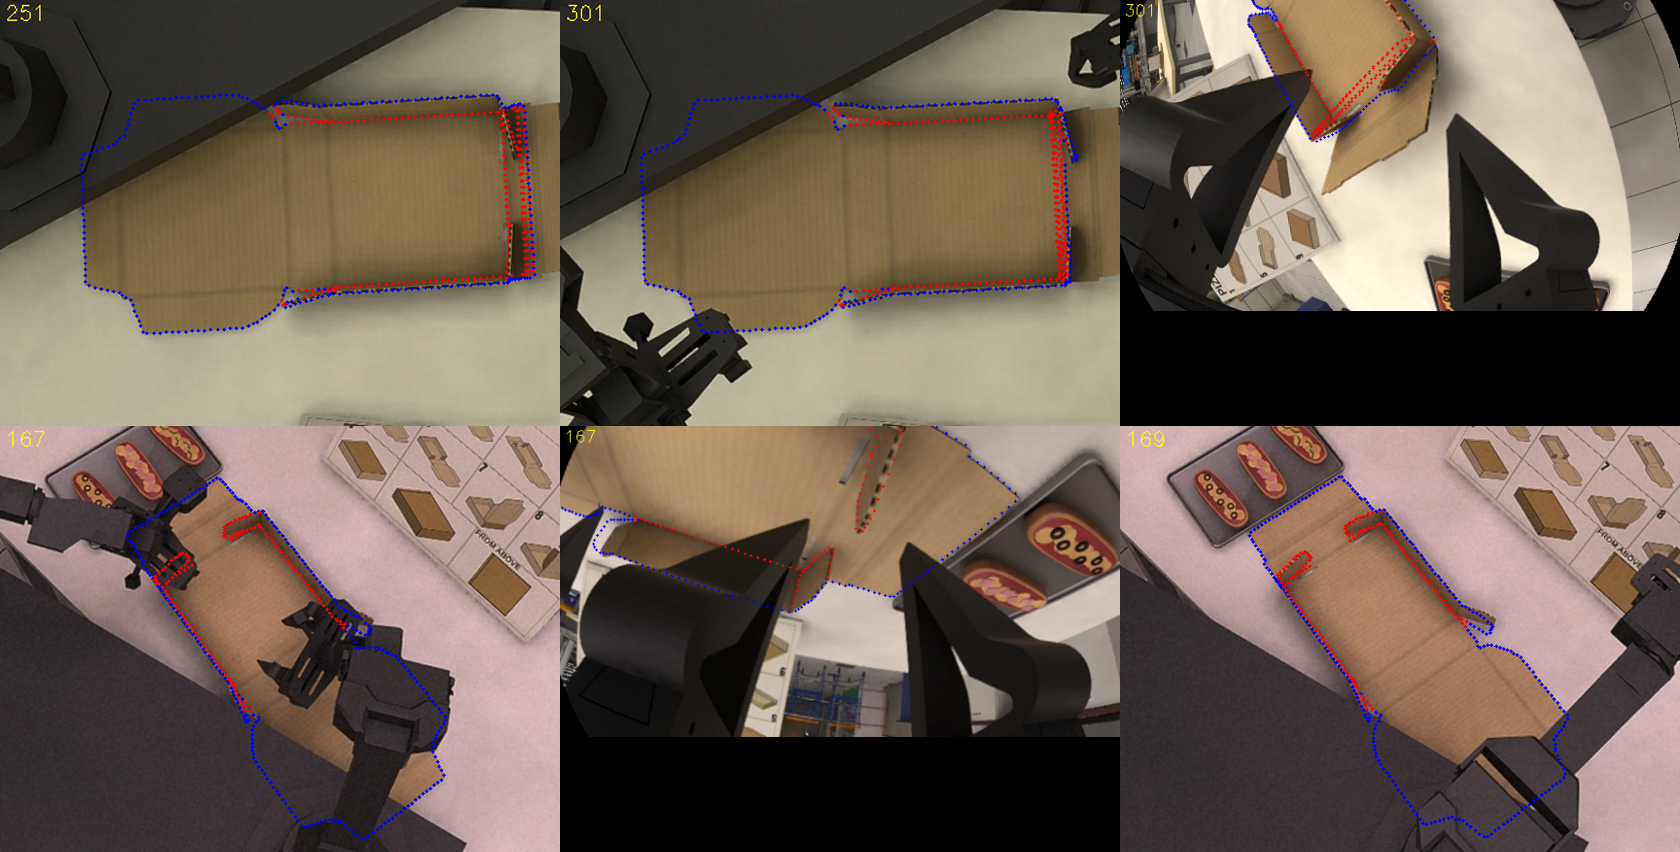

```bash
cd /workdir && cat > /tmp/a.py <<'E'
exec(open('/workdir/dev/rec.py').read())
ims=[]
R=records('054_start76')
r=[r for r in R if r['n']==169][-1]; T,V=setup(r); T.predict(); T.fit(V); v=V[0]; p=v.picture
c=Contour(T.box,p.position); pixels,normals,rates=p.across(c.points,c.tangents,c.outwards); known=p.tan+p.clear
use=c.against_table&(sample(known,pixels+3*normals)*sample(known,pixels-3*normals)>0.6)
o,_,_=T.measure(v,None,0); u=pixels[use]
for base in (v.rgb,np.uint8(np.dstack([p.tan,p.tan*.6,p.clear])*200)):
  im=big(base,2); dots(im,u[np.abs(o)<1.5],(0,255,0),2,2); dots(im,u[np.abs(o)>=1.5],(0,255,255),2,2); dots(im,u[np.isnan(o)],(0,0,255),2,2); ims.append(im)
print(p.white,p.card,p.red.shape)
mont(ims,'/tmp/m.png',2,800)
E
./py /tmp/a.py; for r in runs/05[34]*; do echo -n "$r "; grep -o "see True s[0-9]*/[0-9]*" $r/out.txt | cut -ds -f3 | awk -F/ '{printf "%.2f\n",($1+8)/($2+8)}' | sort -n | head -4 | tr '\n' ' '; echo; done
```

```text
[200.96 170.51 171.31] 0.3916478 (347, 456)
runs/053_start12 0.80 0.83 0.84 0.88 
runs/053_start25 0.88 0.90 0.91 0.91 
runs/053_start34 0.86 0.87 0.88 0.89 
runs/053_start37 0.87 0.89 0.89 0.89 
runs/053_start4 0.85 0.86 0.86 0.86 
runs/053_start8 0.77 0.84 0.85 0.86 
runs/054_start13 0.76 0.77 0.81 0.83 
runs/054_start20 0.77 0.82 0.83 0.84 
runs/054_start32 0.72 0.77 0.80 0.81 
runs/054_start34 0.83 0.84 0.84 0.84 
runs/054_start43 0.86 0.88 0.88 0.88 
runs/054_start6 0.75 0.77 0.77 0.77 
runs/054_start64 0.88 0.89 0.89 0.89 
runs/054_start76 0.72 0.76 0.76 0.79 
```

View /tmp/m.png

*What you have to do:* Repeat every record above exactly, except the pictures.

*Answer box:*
```bash
cd /workdir && cat > /tmp/a.py <<'E'
exec(open('/workdir/dev/rec.py').read())
ims=[]
R=records('054_start76')
r=[r for r in R if r['n']==169][-1]; T,V=setup(r); T.predict(); T.fit(V); v=V[0]; p=v.picture
c=Contour(T.box,p.position); pixels,normals,rates=p.across(c.points,c.tangents,c.outwards); known=p.tan+p.clear
use=c.against_table&(sample(known,pixels+3*normals)*sample(known,pixels-3*normals)>0.6)
o,_,_=T.measure(v,None,0); u=pixels[use]
for base in (v.rgb,np.uint8(np.dstack([p.tan,p.tan*.6,p.clear])*200)):
  im=big(base,2); dots(im,u[np.abs(o)<1.5],(0,255,0),2,2); dots(im,u[np.abs(o)>=1.5],(0,255,255),2,2); dots(im,u[np.isnan(o)],(0,0,255),2,2); ims.append(im)
print(p.white,p.card,p.red.shape)
mont(ims,'/tmp/m.png',2,800)
E
./py /tmp/a.py; for r in runs/05[34]*; do echo -n "$r "; grep -o "see True s[0-9]*/[0-9]*" $r/out.txt | cut -ds -f3 | awk -F/ '{printf "%.2f\n",($1+8)/($2+8)}' | sort -n | head -4 | tr '\n' ' '; echo; done
```

```text
[200.96 170.51 171.31] 0.3916478 (347, 456)
runs/053_start12 0.80 0.83 0.84 0.88 
runs/053_start25 0.88 0.90 0.91 0.91 
runs/053_start34 0.86 0.87 0.88 0.89 
runs/053_start37 0.87 0.89 0.89 0.89 
runs/053_start4 0.85 0.86 0.86 0.86 
runs/053_start8 0.77 0.84 0.85 0.86 
runs/054_start13 0.76 0.77 0.81 0.83 
runs/054_start20 0.77 0.82 0.83 0.84 
runs/054_start32 0.72 0.77 0.80 0.81 
runs/054_start34 0.83 0.84 0.84 0.84 
runs/054_start43 0.86 0.88 0.88 0.88 
runs/054_start6 0.75 0.77 0.77 0.77 
runs/054_start64 0.88 0.89 0.89 0.89 
runs/054_start76 0.72 0.76 0.76 0.79 
```

View /tmp/m.png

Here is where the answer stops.